What is Microsoft Intune?
Microsoft Intune is a cloud-based service for managing and securing the devices and apps your business runs on. It brings together mobile device management (controlling the whole device) and mobile application management (protecting just the work data inside apps) in a single platform. If you have used Microsoft 365, Intune sits right alongside the tools your team already relies on — and our Microsoft 365 support and migration services often go hand in hand with setting it up.
You might have known Intune under the older “Microsoft Endpoint Manager” name. Microsoft has since brought everything under the Intune brand, and the platform now manages Windows, macOS, iOS, Android and even Linux devices from one place. Because it runs in the cloud, you can manage that whole fleet from anywhere, with no servers to maintain on site.

Why Microsoft Intune features matter for growing businesses
As a business grows, devices multiply — and so does the risk. A lost phone, an unpatched laptop or a personal device with no security controls can quietly become the weak point an attacker walks through. At the same time, your IT team can’t realistically configure every machine by hand or chase staff for updates one by one.
This is why the Microsoft Intune features below are worth understanding. They let you apply the same sensible rules to every device automatically, support a remote or hybrid team without losing control, and meet the security expectations of clients, insurers and frameworks such as the Australian Signals Directorate’s Essential Eight. In short, they help you scale safely.
1. Unified device management across every platform
Intune gives you one dashboard to manage every device your team uses, whether it’s company-owned or a personal phone enrolled under a bring-your-own-device (BYOD) arrangement. From that single console you can see what’s connected, push settings and apply security rules consistently. Because Intune isn’t Windows-only, a mixed fleet of PCs, Macs and mobiles no longer means juggling several tools. For a growing business that’s a genuine time-saver — when someone joins, leaves or swaps devices, you make the change once and it flows out automatically.
2. App protection and mobile application management
Sometimes you don’t need to control the whole device — just the work data on it. That’s where app protection policies come in. Intune can secure company information inside apps like Outlook, Teams and OneDrive without taking over an employee’s personal phone. You can stop work files being copied into personal apps, require a PIN to open them, or wipe only the work data if someone leaves the business.
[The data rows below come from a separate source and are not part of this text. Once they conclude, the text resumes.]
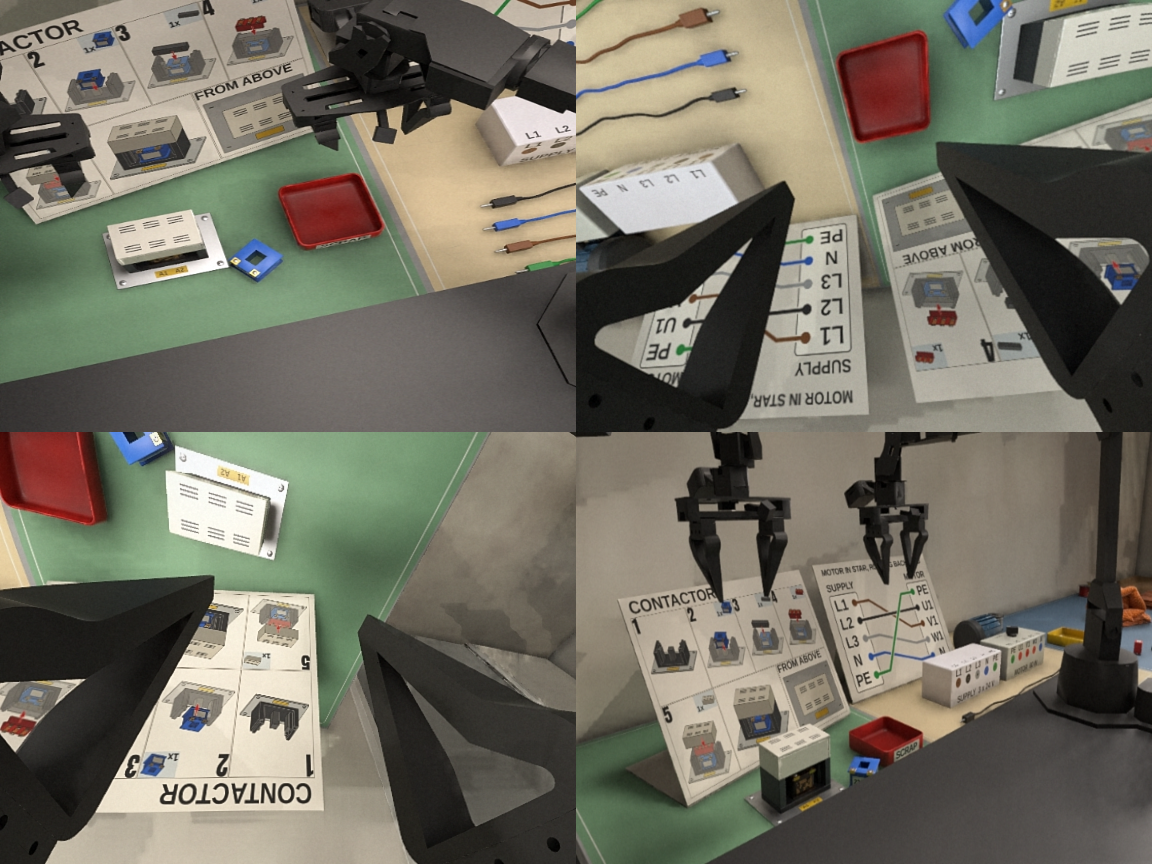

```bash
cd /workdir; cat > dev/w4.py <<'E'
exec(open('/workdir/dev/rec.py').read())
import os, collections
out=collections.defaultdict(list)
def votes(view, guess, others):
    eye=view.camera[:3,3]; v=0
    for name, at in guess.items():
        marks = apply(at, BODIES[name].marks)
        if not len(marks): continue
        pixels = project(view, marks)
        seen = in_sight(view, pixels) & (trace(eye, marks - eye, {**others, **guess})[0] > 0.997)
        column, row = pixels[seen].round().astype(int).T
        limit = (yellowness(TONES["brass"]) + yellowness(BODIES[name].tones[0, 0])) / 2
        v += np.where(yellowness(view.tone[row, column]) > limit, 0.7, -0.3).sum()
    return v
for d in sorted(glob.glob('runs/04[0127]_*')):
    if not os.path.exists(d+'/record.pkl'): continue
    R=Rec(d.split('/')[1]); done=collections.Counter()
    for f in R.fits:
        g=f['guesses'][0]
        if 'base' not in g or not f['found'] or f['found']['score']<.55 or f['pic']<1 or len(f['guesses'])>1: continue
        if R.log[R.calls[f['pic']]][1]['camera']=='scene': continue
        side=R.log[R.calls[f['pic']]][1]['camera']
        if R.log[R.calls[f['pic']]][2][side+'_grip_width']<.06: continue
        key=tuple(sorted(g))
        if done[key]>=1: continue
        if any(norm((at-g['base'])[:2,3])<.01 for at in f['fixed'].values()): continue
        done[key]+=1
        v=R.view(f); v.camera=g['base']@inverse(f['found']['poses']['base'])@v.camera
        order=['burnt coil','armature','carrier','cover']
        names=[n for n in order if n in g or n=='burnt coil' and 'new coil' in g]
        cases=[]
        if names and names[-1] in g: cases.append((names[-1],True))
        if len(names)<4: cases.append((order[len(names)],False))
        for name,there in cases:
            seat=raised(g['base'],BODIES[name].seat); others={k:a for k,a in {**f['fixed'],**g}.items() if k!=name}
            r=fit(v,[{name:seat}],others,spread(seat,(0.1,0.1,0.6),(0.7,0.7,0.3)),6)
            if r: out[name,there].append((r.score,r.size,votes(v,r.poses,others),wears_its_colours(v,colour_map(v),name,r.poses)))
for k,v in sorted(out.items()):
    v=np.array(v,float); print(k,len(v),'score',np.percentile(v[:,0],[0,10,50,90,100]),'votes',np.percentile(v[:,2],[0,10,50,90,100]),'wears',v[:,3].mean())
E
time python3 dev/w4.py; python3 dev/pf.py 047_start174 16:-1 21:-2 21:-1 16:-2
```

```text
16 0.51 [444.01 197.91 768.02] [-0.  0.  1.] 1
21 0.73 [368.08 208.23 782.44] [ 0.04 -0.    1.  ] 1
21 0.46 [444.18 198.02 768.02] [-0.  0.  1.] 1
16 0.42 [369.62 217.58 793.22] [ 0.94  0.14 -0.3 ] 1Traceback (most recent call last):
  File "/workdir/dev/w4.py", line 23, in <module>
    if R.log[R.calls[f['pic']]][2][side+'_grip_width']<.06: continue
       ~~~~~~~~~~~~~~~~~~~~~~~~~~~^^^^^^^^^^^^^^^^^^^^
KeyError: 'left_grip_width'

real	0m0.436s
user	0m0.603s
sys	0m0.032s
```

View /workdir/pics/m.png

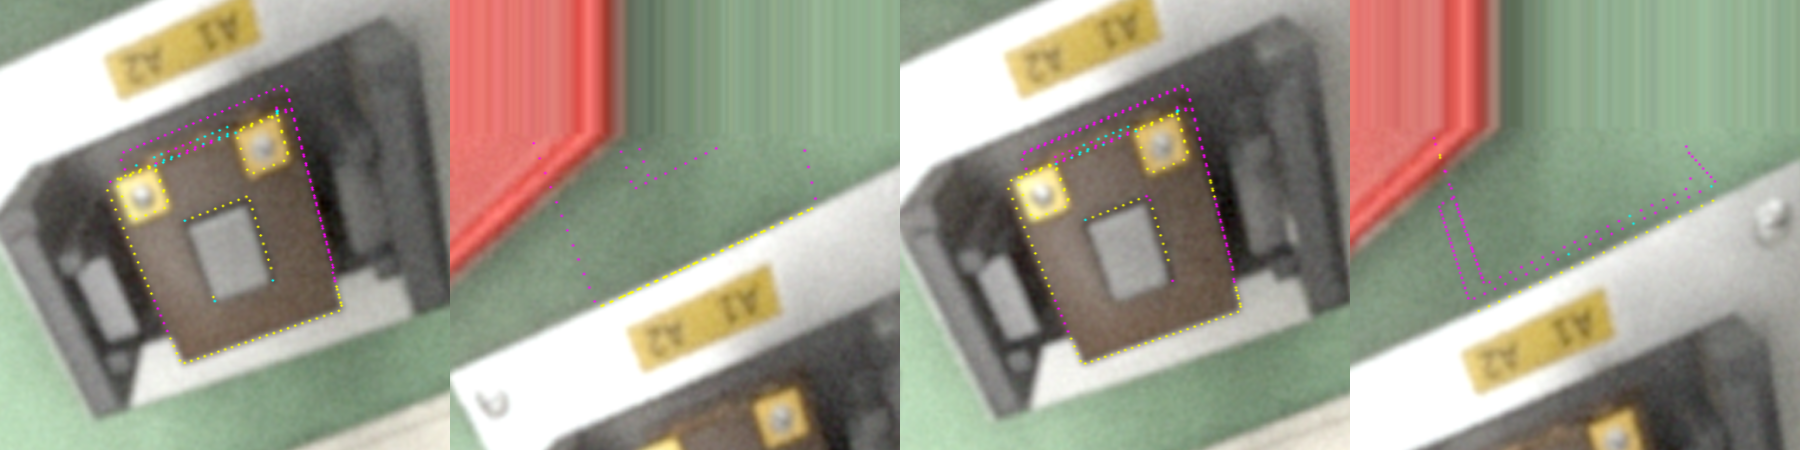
This “manage the app, not the device” approach is ideal for BYOD: staff keep their privacy, and your data stays contained.
3. Compliance policies and Conditional Access
This is where Intune becomes a real security control rather than just a management tool. You define what a healthy device looks like — encrypted, up to date and screen-locked — and Intune continuously checks each one against that standard. Paired with Conditional Access, any device that doesn’t measure up can be blocked from reaching email, SharePoint or other Microsoft 365 data until it’s fixed. It’s the practical, everyday face of a Zero Trust approach, and it lines up neatly with the security frameworks many Australian businesses are working towards.

4. Windows Autopilot for zero-touch setup
Setting up a new laptop the old way meant IT unboxing it, wiping it, installing software and handing it over — hours of work per device. Windows Autopilot turns that on its head. A new device can be shipped straight to your employee, and when they sign in with their Microsoft 365 account, Intune automatically applies your apps, settings and security policies. The staff member is productive in minutes, your IT team barely lifts a finger, and every device is configured to the same secure standard. For distributed teams and fast onboarding, it’s one of the most valuable features of Microsoft Intune.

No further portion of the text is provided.